Almost immediately after-wards he must have begun to engrave them—a task he had at first intended to leave to others. From an See also:

advertisement in the See also:Country See also:Journal; or, the Craftsman, 29th of See also:January 1732, the pictures were then being engraved, and from later announcements it seems clear that they were delivered to the subscribers early in the following April, on the 21st of which See also:month an unauthorized See also:prose description of them was published.
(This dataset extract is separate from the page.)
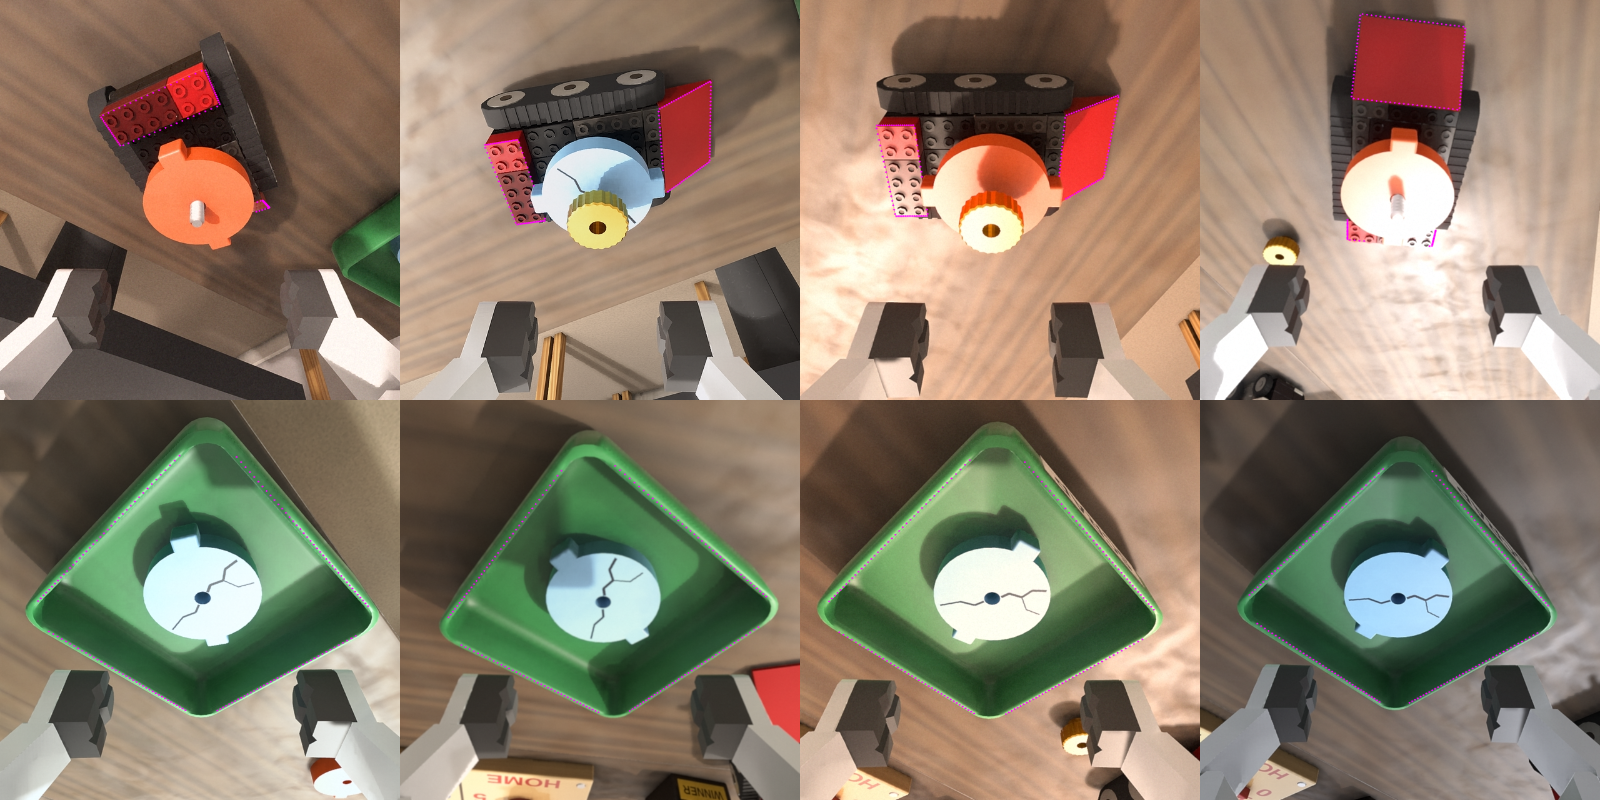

We have no See also:record of the particular See also:train of thought which prompted these See also:story-pictures; but it may perhaps be fairly assumed that the See also:necessity for creating some See also:link of See also:interest between the personages of the little " conversation pieces" above referred to, led to the further See also:idea of connecting several groups or scenes so as to See also:form a sequent narrative. " I wished," says Hogarth, " to compose pictures on See also:canvas, similar to representations on the See also:stage. " " 1 have endeavoured," he says again, "to treat my subject as a dramatic writer; my picture is my stage, and men and See also:women my players, who by means of certain actions and gestures are to exhibit a dumb show." There was never a more eloquent dumb show than this of the " Harlot's Progress." In six scenes the miserable career of a woman of the See also:town is traced out remorselessly from its first facile beginning to its shameful and degraded end. Nothing of the detail is softened or See also:abated; the whole is acted out See also:coram populo, with the hard, uncompassionate morality of the age the painter lived in, while the introduction here and there of one or two well-known characters such as See also:Colonel Charteris and See also:Justice Gonson give a vivid reality to the satire. It had an immediate success. To say nothing of the fact that the talent of the paintings completely reconciled Sir James Thornhill to the son-in-See also:law he had hitherto refused to acknowledge, more than twelve See also:hundred names of subscribers to the engravings were entered in the artist's book. On the See also:appearance of plate iii. the lords of the See also:treasury trooped to the print shop for Sir John Gonson's portrait which it contained. The story was made into a See also:pantomime by See also:Theophilus See also:Cibber, and by some one else into a ballad opera; and it gave rise to numerous See also:pamphlets and poems. It was painted on See also:fan-mounts and transferred to cups and saucers. Lastly, it was freely pirated.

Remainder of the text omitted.